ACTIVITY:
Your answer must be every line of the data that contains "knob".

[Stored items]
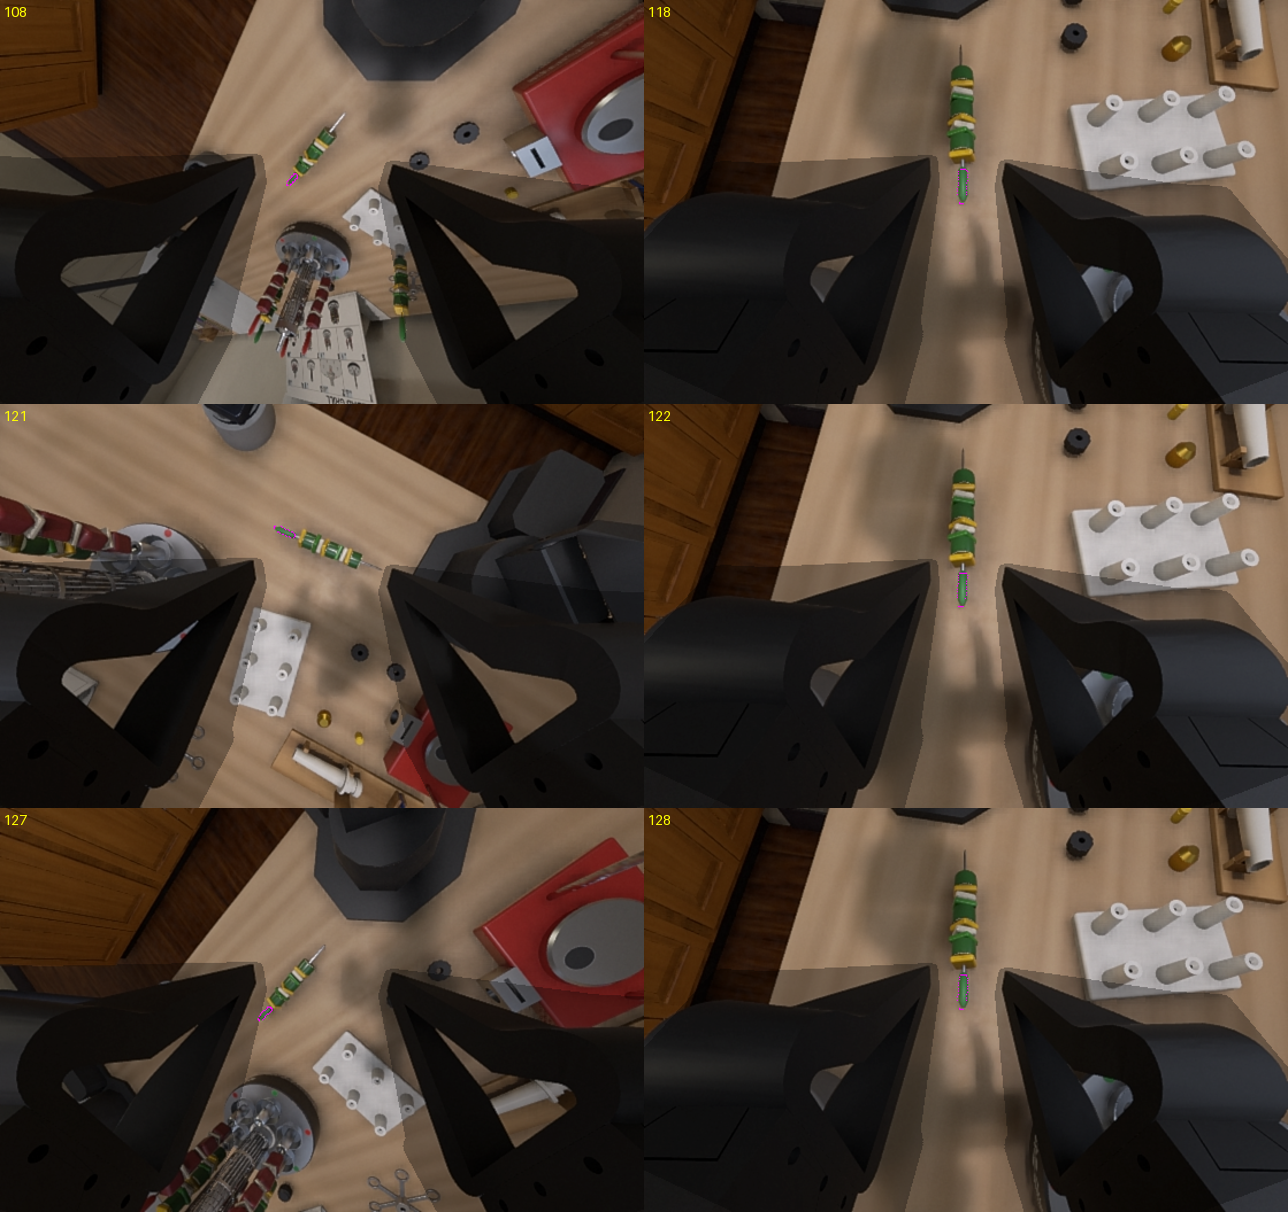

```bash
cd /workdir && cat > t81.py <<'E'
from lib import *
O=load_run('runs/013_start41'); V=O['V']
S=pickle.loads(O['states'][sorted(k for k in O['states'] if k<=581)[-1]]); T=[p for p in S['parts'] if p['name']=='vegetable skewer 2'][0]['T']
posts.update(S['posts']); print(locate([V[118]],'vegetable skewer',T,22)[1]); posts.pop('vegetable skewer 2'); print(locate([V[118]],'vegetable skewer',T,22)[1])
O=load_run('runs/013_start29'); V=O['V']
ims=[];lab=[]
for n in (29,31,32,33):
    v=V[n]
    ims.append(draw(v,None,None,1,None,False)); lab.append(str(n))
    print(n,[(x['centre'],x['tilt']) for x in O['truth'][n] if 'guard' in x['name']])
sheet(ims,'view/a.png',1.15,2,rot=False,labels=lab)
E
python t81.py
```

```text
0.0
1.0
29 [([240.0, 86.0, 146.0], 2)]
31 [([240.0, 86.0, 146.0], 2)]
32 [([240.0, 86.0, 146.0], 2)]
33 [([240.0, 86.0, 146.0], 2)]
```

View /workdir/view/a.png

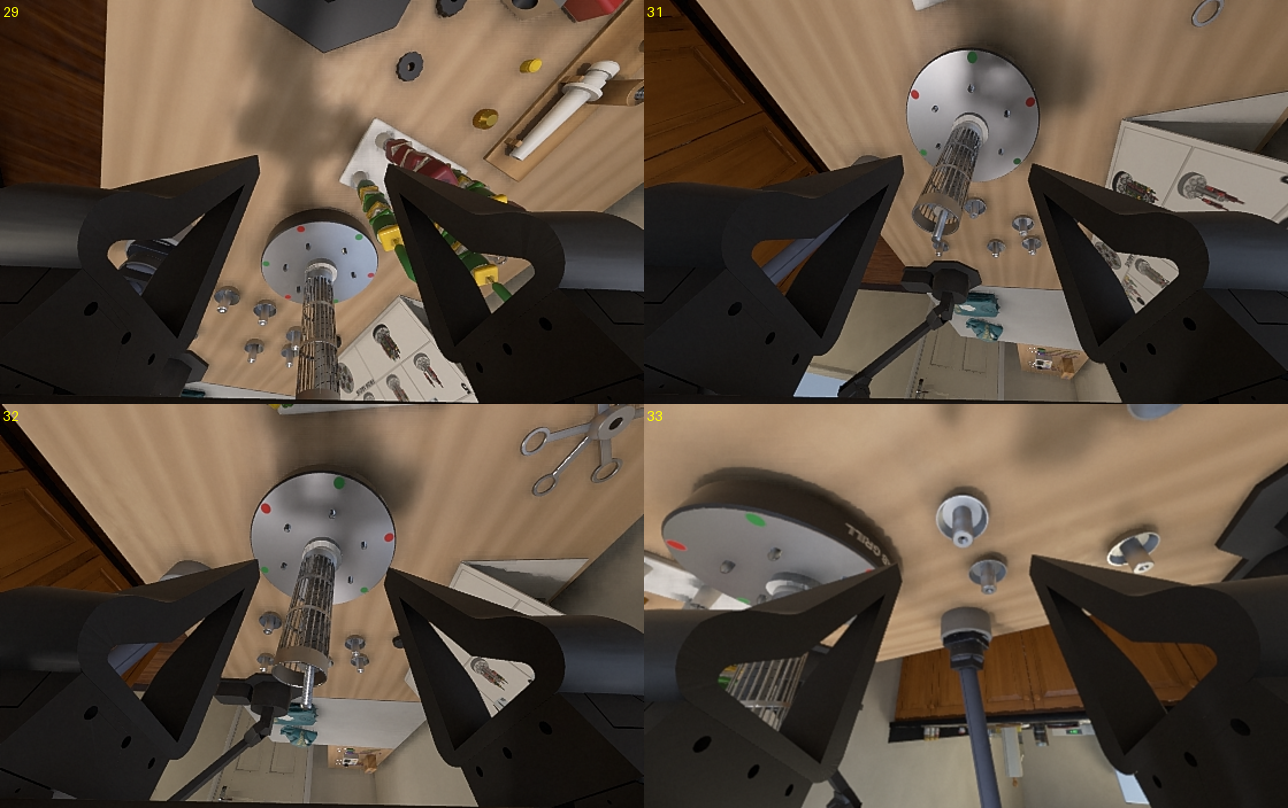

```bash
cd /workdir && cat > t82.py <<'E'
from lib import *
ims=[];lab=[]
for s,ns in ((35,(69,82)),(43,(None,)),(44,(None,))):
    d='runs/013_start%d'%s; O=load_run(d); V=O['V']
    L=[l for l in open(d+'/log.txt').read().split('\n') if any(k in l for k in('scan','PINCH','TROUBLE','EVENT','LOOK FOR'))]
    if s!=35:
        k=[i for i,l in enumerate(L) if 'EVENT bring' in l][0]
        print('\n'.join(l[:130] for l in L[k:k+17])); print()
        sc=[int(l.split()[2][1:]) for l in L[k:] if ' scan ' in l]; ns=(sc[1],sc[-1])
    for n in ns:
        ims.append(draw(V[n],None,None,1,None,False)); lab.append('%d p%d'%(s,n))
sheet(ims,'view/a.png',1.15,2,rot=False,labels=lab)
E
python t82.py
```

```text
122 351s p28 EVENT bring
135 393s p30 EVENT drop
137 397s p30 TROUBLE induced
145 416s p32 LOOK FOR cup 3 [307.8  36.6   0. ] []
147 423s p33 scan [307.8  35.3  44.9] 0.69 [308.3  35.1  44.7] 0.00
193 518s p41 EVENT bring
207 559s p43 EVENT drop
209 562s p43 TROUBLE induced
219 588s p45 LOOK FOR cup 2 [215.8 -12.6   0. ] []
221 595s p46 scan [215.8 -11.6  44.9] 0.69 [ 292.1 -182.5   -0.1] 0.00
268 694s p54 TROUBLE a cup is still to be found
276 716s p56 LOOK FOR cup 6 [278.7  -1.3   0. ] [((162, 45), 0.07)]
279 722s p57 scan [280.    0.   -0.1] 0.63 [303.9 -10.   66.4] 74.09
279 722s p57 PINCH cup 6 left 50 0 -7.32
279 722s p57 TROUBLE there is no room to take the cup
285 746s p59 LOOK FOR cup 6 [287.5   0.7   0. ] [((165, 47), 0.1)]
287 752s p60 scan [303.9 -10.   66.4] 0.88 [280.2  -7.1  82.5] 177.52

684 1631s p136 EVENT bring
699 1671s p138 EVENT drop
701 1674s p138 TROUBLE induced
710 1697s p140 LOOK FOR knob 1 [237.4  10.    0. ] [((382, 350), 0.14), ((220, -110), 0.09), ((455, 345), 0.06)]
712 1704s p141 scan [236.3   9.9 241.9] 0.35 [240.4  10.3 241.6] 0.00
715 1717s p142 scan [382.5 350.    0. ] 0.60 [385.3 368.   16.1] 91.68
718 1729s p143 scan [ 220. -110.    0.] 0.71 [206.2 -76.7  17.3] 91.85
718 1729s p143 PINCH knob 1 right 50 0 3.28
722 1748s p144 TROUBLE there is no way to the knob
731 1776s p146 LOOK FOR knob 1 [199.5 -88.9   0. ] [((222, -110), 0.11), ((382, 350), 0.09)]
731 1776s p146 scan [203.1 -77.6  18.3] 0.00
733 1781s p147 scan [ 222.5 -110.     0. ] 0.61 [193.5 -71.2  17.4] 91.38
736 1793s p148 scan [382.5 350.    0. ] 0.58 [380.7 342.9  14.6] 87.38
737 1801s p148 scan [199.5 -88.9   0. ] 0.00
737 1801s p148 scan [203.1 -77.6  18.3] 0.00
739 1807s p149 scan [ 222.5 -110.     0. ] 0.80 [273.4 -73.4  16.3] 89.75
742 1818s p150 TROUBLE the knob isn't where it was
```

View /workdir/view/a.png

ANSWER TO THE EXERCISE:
710 1697s p140 LOOK FOR knob 1 [237.4  10.    0. ] [((382, 350), 0.14), ((220, -110), 0.09), ((455, 345), 0.06)]
718 1729s p143 PINCH knob 1 right 50 0 3.28
722 1748s p144 TROUBLE there is no way to the knob
731 1776s p146 LOOK FOR knob 1 [199.5 -88.9   0. ] [((222, -110), 0.11), ((382, 350), 0.09)]
742 1818s p150 TROUBLE the knob isn't where it was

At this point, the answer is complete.